Give me a foe who challenges me, I shout in my mind. A foe who makes my body scream, who forces me to think faster, to fight harder.

“You sad creature,” I say. “Look at you. On your knees in the mud. Your army dies around you, and not one of them is brave enough to come to your aid. You weak, broken bird, mourning a man who was dead the moment he called out your name. You are a fool, Helene Aquilla. I thought I trained you better.”

She gazes up at me with fading blue eyes, her crown braid dark with blood and mud.

“Lovey.”

The word is a whisper, a breath from the Shrike’s mouth. My fingers go numb, and my belly twists as if crawling with snakes. I do not recognize the feeling. Not fear, certainly.

How did she learn that name?

“That’s what she called you.” The Shrike clutches her side ineffectually. If I do not kill her now, she will simply bleed to death.

Suddenly, I do not want her dead. Not yet.

I close the distance between us and crouch to grab her throat.

“Who told you that name?” I hiss. “A Scholar? A Martial—”

“No one living,” the Shrike whispers. “A ghost told me. Karinna Veturia. She waits here in the Forest of Dusk, Keris. She has waited for more than thirty years.”

As I stare down at the Shrike, the battle still raging beyond us, memories rise, a dark miasma I put to rest a lifetime ago. Blonde hair and eyes as blue as a Serran summer sky. A barge traveling along the River Rei, north, toward Serra. Long hours with her inside a cabin brightly lit with multifaceted Tribal lamps and strewn with pillows of a thousand colors. The comforting thunk-thunk-thunk of my father’s men keeping guard on the decks.

A green string that danced in her hands, transforming into a broom and cat’s whiskers, a pointed hat, a ladder, a man with oysters on his back.

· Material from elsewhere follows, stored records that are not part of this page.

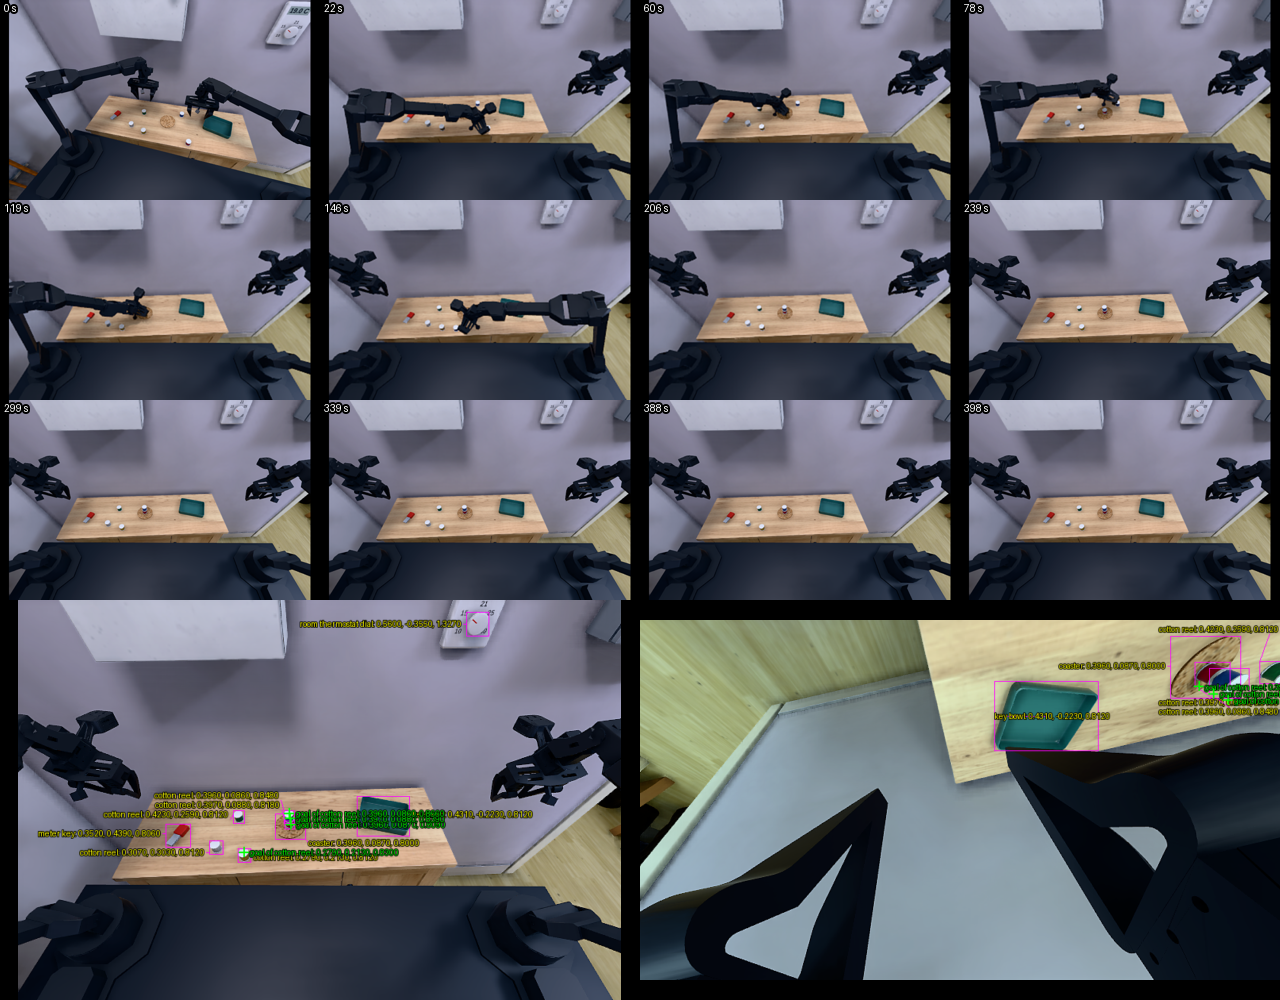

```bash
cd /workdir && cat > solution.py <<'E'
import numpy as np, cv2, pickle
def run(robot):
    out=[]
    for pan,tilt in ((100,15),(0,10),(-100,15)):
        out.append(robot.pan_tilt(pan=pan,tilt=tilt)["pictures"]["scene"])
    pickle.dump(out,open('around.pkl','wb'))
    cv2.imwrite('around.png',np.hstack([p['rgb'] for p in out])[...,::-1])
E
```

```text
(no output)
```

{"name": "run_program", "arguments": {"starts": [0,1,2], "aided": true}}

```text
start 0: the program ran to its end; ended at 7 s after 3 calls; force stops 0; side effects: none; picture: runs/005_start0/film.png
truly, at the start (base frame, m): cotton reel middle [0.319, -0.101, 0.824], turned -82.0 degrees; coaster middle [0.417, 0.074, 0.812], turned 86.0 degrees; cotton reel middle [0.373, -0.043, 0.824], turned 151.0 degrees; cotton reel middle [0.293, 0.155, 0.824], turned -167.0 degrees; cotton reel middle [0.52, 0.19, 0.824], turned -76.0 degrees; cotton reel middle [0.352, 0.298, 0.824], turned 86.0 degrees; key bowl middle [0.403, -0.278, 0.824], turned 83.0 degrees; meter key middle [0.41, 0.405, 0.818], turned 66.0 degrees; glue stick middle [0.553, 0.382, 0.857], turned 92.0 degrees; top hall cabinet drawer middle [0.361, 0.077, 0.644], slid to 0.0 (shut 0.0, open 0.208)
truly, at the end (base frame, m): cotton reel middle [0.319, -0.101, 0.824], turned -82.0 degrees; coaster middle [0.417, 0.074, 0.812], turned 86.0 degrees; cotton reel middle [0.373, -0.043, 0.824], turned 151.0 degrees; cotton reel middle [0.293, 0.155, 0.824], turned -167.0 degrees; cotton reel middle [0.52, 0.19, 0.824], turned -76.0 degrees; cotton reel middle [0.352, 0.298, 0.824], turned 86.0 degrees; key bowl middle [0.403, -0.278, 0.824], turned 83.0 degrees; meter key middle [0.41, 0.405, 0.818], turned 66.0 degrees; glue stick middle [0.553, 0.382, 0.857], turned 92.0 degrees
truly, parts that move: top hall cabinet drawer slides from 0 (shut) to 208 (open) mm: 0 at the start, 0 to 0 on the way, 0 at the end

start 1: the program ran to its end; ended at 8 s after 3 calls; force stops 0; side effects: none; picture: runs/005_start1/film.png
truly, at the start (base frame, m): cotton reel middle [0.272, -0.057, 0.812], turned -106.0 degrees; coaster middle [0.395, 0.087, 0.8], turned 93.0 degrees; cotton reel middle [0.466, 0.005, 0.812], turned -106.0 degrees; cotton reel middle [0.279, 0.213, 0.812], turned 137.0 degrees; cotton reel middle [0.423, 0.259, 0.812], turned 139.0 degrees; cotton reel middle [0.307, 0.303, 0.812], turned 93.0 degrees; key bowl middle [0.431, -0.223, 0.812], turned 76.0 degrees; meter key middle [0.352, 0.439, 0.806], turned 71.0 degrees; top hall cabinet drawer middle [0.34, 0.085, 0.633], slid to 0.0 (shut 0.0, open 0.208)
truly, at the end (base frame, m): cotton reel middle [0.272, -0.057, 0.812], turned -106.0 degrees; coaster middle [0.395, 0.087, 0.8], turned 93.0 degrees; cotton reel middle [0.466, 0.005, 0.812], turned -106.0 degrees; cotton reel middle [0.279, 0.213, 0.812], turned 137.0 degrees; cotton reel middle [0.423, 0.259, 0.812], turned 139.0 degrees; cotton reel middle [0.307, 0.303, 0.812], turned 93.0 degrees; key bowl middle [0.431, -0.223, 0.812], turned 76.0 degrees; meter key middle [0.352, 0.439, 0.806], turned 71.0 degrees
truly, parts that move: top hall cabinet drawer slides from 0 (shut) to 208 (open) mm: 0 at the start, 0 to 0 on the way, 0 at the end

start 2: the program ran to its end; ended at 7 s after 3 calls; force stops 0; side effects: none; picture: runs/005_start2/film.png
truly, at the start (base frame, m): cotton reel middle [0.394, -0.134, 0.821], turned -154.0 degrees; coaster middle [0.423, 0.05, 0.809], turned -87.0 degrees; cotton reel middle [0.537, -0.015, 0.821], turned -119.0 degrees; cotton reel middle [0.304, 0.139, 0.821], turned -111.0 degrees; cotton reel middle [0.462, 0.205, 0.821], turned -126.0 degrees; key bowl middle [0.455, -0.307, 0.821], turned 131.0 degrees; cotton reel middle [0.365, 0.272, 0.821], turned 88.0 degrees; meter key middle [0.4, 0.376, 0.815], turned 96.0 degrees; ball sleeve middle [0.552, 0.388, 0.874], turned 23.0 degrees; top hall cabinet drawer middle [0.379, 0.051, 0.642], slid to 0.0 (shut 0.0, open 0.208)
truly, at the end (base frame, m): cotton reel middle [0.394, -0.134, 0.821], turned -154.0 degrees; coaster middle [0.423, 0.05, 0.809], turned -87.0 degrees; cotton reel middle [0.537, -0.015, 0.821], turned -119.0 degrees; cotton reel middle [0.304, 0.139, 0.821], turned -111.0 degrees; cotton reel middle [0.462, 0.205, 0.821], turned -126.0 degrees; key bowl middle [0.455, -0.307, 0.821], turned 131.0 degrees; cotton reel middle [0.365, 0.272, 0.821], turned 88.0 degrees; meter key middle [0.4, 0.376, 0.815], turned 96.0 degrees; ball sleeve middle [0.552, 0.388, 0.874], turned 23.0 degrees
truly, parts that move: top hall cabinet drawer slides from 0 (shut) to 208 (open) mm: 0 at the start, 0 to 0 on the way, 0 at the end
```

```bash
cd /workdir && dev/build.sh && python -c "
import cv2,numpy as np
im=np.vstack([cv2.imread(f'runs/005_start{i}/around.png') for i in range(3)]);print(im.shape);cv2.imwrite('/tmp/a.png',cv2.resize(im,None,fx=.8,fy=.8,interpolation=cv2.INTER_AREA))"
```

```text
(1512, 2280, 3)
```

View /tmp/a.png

How do you do it? I remember asking.

Magic, little lovey, she said.

Show me, Mama.

Then strange sounds above us. The ominous steps of heavy boots. Shouts and smoke. Fire and unfamiliar faces pouring through the door, grabbing me. Grabbing my mother.

“You were a child.” The Blood Shrike brings me back to the killing field. To the battle. “It’s not your fault the Resistance took your mother. It’s not your fault they hurt her.”

I release the Shrike and stagger back. Yes, I was a child. A child who did nothing but watch as Scholar rebels killed off our guards and the barge captain. A child who was struck dumb even as my mother and I were kidnapped and taken to a grimy mountain lair. A child who wept and wailed as, in the room next to mine, those rebels tortured my mother.